Welterweights
Neil Magny (22-7) vs. Anthony Rocco Martin (17-5)Fans should be glad to see Magny in the cage so soon, given that his last fight was coming off the most inactive stretch of his career. Magny was firmly on the cut line heading into his 2014 fight with Gasan Umalatov, but that was thankfully when everything clicked into place. A dominant decision win soon gave way to a seven-fight winning streak, which has turned Magny into a going concern at welterweight ever since. Save for a 2015 win over Kelvin Gastelum, Magny has never quite gotten over the hump towards true contender status, but he has served as a solid gatekeeper for everyone else. Dominant grapplers like Demian Maia and aggressive kickboxers like Santiago Ponzinibbio have managed to run through Magny, but his long reach and effective clinch game have been enough to frustrate or neutralize many of the shopworn veterans and rising prospects the UFC has sent his way. The typically prolific Magny missed all of 2019 after being suspended by the United States Anti-Doping Agency—he was subsequently cleared—but picked up right where he left off in March by turning back the surging Jingliang Li. Now, he heads back into the gatekeeper grind, and Martin represents the latest opponent to try and make Magny a signature win.
Signed as a raw lightweight prospect, Martin was thrown into the deep end early and showed enough talent to be immensely frustrating. He could take over fights early with a grinding wrestling game but would inevitably gas late and put himself in danger. After one too many losses, Martin eventually decided to ply his trade up at welterweight, and things have worked out quite well ever since. The change came just as Martin’s striking was starting to click, and he has mostly abandoned his grappling game in favor of a counter-heavy striking style. That can make Martin’s fights a bit tedious at times—he is more in the business of neutralizing opponents nowadays, save for his 2018 knockout of Ryan LaFlare—but he has continued to overachieve, dropping only one of his six welterweight bouts. That loss was to Maia in what served as Martin’s first real shot at a breakout win. He instead looks to get his most substantial victory here against Magny.

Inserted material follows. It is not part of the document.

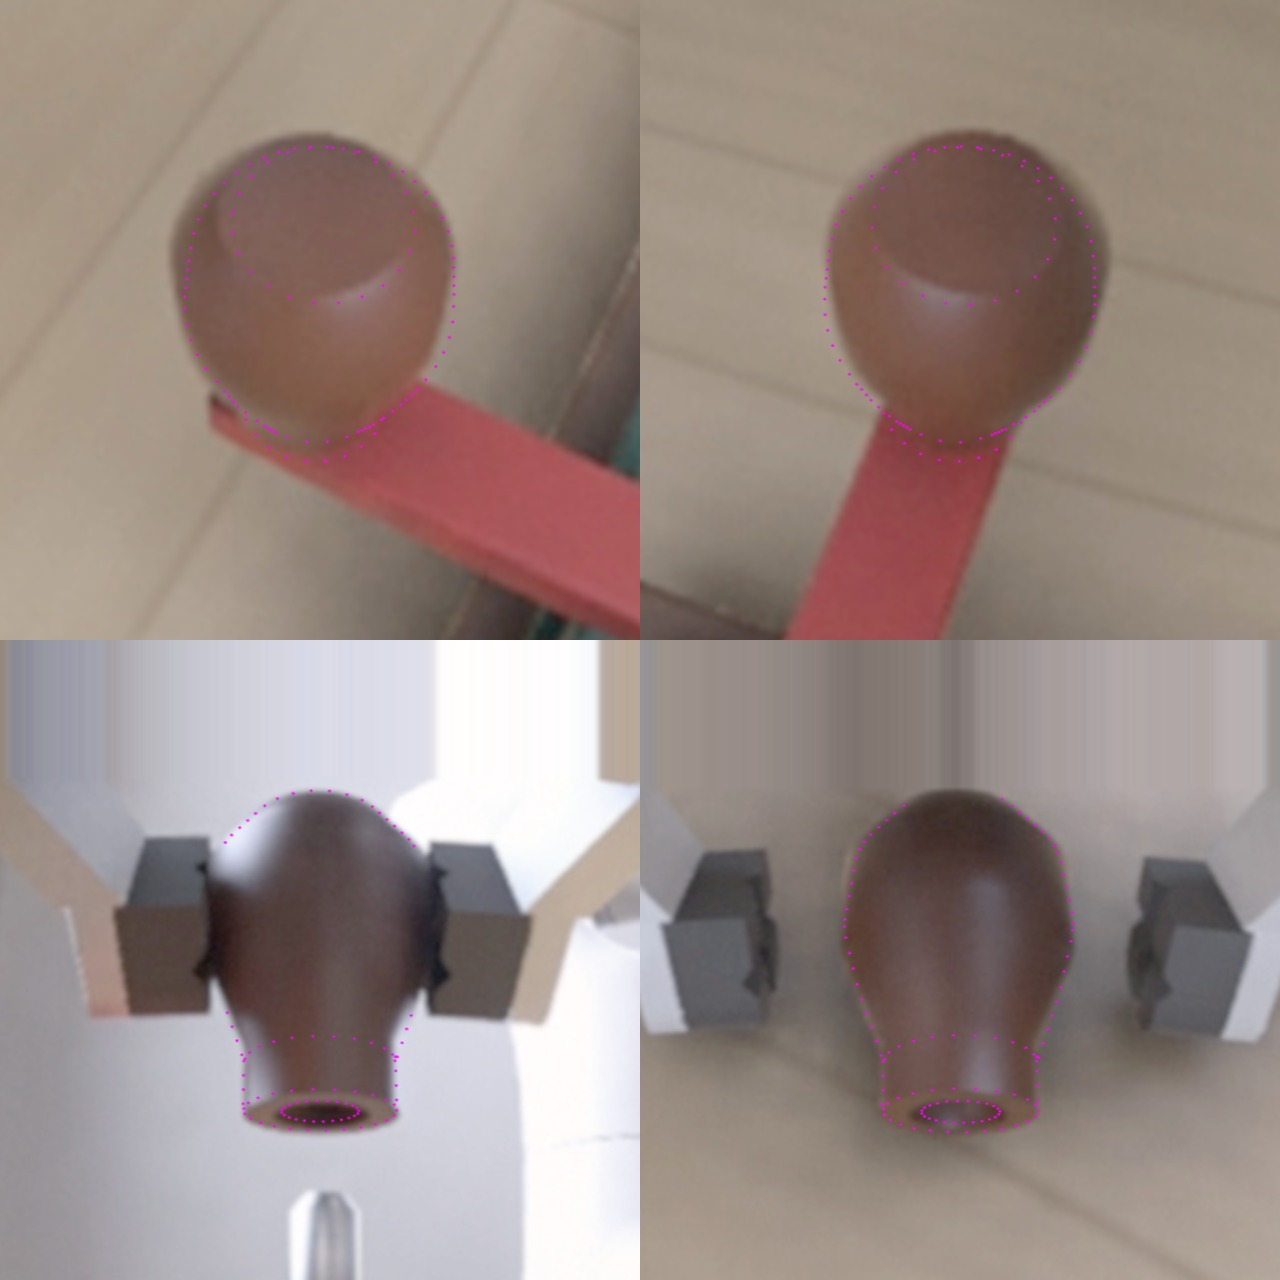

This could be a weird fight. Magny has been successful against a vast swath of the welterweight division, but it is difficult to point to one thing he does outstandingly well on paper. Despite his long frame, his striking is based more on ineffective volume than an ability to keep opponents at range, so the best part of his game is probably his clinch, even if he only uses it as an antidote for opponents who try to initiate against him first. However, anyone with an elite pressure game has absolutely blown that apart. Maia and Rafael dos Anjos took the action to the mat in short order and scored submission victories, while Ponzinibbio and Lorenz Larkin just kept a diverse striking attack in place and put Magny through the woodchipper; the Ponzinibbio fight served as a particularly extended beatdown. Martin probably has the skills to do the same or at least enough of an approximation to win, but he has not really shown the mentality in his recent fights, relying on his counterparts to initiate their offense before countering. This could be a bit of a staring contest, with Magny throwing out ineffective offense and Martin only periodically returning fire. In what essentially amounts to a coinflip confrontation, the pick is for Magny to ride his superior output to a split decision.